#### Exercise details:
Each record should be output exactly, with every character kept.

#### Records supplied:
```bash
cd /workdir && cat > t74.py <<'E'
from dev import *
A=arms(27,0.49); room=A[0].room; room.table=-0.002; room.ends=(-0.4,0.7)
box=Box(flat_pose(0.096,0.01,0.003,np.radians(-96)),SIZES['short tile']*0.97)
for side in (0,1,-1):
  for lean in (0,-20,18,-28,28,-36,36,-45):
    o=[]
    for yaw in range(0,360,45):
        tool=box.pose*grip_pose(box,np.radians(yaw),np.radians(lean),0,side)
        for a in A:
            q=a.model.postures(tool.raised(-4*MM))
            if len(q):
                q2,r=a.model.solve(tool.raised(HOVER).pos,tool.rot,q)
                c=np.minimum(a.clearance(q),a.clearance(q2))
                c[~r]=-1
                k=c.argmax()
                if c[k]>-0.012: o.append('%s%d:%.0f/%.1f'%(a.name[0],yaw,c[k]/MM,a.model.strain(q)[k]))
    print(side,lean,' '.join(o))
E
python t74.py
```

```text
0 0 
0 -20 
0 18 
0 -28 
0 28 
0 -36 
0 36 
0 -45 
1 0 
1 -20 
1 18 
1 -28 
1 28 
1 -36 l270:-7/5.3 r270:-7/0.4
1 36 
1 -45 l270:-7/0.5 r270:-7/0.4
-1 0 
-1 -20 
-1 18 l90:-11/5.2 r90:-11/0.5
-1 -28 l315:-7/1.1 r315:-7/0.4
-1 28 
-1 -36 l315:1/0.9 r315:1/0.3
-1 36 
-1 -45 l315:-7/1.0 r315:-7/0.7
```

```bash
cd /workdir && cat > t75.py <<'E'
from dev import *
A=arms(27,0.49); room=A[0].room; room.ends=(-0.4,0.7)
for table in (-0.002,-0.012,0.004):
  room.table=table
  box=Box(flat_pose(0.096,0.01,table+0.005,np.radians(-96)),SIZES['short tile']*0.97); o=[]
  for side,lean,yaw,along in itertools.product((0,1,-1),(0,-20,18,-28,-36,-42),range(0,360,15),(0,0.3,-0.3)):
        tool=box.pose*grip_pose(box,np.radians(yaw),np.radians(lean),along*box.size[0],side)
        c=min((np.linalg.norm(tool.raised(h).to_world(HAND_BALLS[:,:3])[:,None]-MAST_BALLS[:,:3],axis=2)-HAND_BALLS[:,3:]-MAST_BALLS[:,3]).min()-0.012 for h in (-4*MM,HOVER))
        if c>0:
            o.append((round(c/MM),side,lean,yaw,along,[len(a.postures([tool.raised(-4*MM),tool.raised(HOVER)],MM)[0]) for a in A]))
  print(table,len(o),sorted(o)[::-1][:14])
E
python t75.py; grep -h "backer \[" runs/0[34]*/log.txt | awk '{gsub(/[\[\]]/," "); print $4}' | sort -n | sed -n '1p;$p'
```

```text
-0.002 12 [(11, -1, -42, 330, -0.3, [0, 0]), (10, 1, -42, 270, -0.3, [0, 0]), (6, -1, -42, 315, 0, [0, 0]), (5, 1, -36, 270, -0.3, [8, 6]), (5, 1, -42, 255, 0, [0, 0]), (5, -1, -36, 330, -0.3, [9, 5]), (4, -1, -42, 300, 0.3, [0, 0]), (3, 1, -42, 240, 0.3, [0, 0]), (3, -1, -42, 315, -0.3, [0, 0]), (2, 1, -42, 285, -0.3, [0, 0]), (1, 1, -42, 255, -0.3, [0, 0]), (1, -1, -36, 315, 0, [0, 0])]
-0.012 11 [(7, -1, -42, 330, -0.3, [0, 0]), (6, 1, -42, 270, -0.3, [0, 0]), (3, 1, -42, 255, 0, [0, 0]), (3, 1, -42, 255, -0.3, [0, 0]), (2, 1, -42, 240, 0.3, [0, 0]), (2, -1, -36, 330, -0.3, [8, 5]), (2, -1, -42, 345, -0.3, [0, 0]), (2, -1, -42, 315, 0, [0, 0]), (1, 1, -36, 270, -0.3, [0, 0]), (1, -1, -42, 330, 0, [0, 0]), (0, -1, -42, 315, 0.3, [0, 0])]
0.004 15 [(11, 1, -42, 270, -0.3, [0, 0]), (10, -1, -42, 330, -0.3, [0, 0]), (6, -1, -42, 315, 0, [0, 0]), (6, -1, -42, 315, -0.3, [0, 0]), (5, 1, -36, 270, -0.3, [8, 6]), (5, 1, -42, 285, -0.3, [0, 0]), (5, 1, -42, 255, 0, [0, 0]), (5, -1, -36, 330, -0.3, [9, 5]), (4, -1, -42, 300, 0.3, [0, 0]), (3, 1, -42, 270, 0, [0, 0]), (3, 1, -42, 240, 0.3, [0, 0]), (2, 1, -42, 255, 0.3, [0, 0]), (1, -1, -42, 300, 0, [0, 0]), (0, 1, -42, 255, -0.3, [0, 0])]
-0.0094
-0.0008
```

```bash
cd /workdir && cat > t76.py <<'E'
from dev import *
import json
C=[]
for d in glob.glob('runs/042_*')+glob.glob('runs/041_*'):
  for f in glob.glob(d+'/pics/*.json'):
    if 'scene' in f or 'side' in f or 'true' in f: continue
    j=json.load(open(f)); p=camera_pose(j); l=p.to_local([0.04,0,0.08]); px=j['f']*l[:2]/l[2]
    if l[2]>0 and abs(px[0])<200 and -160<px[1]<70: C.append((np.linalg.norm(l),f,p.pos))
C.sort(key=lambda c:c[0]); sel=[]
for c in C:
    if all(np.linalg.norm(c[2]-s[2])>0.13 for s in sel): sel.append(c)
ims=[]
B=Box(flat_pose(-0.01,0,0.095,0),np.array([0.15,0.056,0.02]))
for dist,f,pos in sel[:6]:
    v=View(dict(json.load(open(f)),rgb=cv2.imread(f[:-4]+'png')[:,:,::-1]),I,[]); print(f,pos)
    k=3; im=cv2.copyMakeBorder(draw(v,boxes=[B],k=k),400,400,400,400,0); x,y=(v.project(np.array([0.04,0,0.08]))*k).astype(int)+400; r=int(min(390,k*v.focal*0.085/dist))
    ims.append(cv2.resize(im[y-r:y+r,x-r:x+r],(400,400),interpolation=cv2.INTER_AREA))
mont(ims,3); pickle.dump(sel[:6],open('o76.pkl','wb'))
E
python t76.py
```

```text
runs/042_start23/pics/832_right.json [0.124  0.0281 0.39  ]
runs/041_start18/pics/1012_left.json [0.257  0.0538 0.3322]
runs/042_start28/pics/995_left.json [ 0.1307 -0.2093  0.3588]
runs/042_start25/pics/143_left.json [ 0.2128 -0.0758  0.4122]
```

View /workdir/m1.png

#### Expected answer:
```bash
cd /workdir && cat > t74.py <<'E'
from dev import *
A=arms(27,0.49); room=A[0].room; room.table=-0.002; room.ends=(-0.4,0.7)
box=Box(flat_pose(0.096,0.01,0.003,np.radians(-96)),SIZES['short tile']*0.97)
for side in (0,1,-1):
  for lean in (0,-20,18,-28,28,-36,36,-45):
    o=[]
    for yaw in range(0,360,45):
        tool=box.pose*grip_pose(box,np.radians(yaw),np.radians(lean),0,side)
        for a in A:
            q=a.model.postures(tool.raised(-4*MM))
            if len(q):
                q2,r=a.model.solve(tool.raised(HOVER).pos,tool.rot,q)
                c=np.minimum(a.clearance(q),a.clearance(q2))
                c[~r]=-1
                k=c.argmax()
                if c[k]>-0.012: o.append('%s%d:%.0f/%.1f'%(a.name[0],yaw,c[k]/MM,a.model.strain(q)[k]))
    print(side,lean,' '.join(o))
E
python t74.py
```

```text
0 0 
0 -20 
0 18 
0 -28 
0 28 
0 -36 
0 36 
0 -45 
1 0 
1 -20 
1 18 
1 -28 
1 28 
1 -36 l270:-7/5.3 r270:-7/0.4
1 36 
1 -45 l270:-7/0.5 r270:-7/0.4
-1 0 
-1 -20 
-1 18 l90:-11/5.2 r90:-11/0.5
-1 -28 l315:-7/1.1 r315:-7/0.4
-1 28 
-1 -36 l315:1/0.9 r315:1/0.3
-1 36 
-1 -45 l315:-7/1.0 r315:-7/0.7
```

```bash
cd /workdir && cat > t75.py <<'E'
from dev import *
A=arms(27,0.49); room=A[0].room; room.ends=(-0.4,0.7)
for table in (-0.002,-0.012,0.004):
  room.table=table
  box=Box(flat_pose(0.096,0.01,table+0.005,np.radians(-96)),SIZES['short tile']*0.97); o=[]
  for side,lean,yaw,along in itertools.product((0,1,-1),(0,-20,18,-28,-36,-42),range(0,360,15),(0,0.3,-0.3)):
        tool=box.pose*grip_pose(box,np.radians(yaw),np.radians(lean),along*box.size[0],side)
        c=min((np.linalg.norm(tool.raised(h).to_world(HAND_BALLS[:,:3])[:,None]-MAST_BALLS[:,:3],axis=2)-HAND_BALLS[:,3:]-MAST_BALLS[:,3]).min()-0.012 for h in (-4*MM,HOVER))
        if c>0:
            o.append((round(c/MM),side,lean,yaw,along,[len(a.postures([tool.raised(-4*MM),tool.raised(HOVER)],MM)[0]) for a in A]))
  print(table,len(o),sorted(o)[::-1][:14])
E
python t75.py; grep -h "backer \[" runs/0[34]*/log.txt | awk '{gsub(/[\[\]]/," "); print $4}' | sort -n | sed -n '1p;$p'
```

```text
-0.002 12 [(11, -1, -42, 330, -0.3, [0, 0]), (10, 1, -42, 270, -0.3, [0, 0]), (6, -1, -42, 315, 0, [0, 0]), (5, 1, -36, 270, -0.3, [8, 6]), (5, 1, -42, 255, 0, [0, 0]), (5, -1, -36, 330, -0.3, [9, 5]), (4, -1, -42, 300, 0.3, [0, 0]), (3, 1, -42, 240, 0.3, [0, 0]), (3, -1, -42, 315, -0.3, [0, 0]), (2, 1, -42, 285, -0.3, [0, 0]), (1, 1, -42, 255, -0.3, [0, 0]), (1, -1, -36, 315, 0, [0, 0])]
-0.012 11 [(7, -1, -42, 330, -0.3, [0, 0]), (6, 1, -42, 270, -0.3, [0, 0]), (3, 1, -42, 255, 0, [0, 0]), (3, 1, -42, 255, -0.3, [0, 0]), (2, 1, -42, 240, 0.3, [0, 0]), (2, -1, -36, 330, -0.3, [8, 5]), (2, -1, -42, 345, -0.3, [0, 0]), (2, -1, -42, 315, 0, [0, 0]), (1, 1, -36, 270, -0.3, [0, 0]), (1, -1, -42, 330, 0, [0, 0]), (0, -1, -42, 315, 0.3, [0, 0])]
0.004 15 [(11, 1, -42, 270, -0.3, [0, 0]), (10, -1, -42, 330, -0.3, [0, 0]), (6, -1, -42, 315, 0, [0, 0]), (6, -1, -42, 315, -0.3, [0, 0]), (5, 1, -36, 270, -0.3, [8, 6]), (5, 1, -42, 285, -0.3, [0, 0]), (5, 1, -42, 255, 0, [0, 0]), (5, -1, -36, 330, -0.3, [9, 5]), (4, -1, -42, 300, 0.3, [0, 0]), (3, 1, -42, 270, 0, [0, 0]), (3, 1, -42, 240, 0.3, [0, 0]), (2, 1, -42, 255, 0.3, [0, 0]), (1, -1, -42, 300, 0, [0, 0]), (0, 1, -42, 255, -0.3, [0, 0])]
-0.0094
-0.0008
```

```bash
cd /workdir && cat > t76.py <<'E'
from dev import *
import json
C=[]
for d in glob.glob('runs/042_*')+glob.glob('runs/041_*'):
  for f in glob.glob(d+'/pics/*.json'):
    if 'scene' in f or 'side' in f or 'true' in f: continue
    j=json.load(open(f)); p=camera_pose(j); l=p.to_local([0.04,0,0.08]); px=j['f']*l[:2]/l[2]
    if l[2]>0 and abs(px[0])<200 and -160<px[1]<70: C.append((np.linalg.norm(l),f,p.pos))
C.sort(key=lambda c:c[0]); sel=[]
for c in C:
    if all(np.linalg.norm(c[2]-s[2])>0.13 for s in sel): sel.append(c)
ims=[]
B=Box(flat_pose(-0.01,0,0.095,0),np.array([0.15,0.056,0.02]))
for dist,f,pos in sel[:6]:
    v=View(dict(json.load(open(f)),rgb=cv2.imread(f[:-4]+'png')[:,:,::-1]),I,[]); print(f,pos)
    k=3; im=cv2.copyMakeBorder(draw(v,boxes=[B],k=k),400,400,400,400,0); x,y=(v.project(np.array([0.04,0,0.08]))*k).astype(int)+400; r=int(min(390,k*v.focal*0.085/dist))
    ims.append(cv2.resize(im[y-r:y+r,x-r:x+r],(400,400),interpolation=cv2.INTER_AREA))
mont(ims,3); pickle.dump(sel[:6],open('o76.pkl','wb'))
E
python t76.py
```

```text
runs/042_start23/pics/832_right.json [0.124  0.0281 0.39  ]
runs/041_start18/pics/1012_left.json [0.257  0.0538 0.3322]
runs/042_start28/pics/995_left.json [ 0.1307 -0.2093  0.3588]
runs/042_start25/pics/143_left.json [ 0.2128 -0.0758  0.4122]
```

View /workdir/m1.png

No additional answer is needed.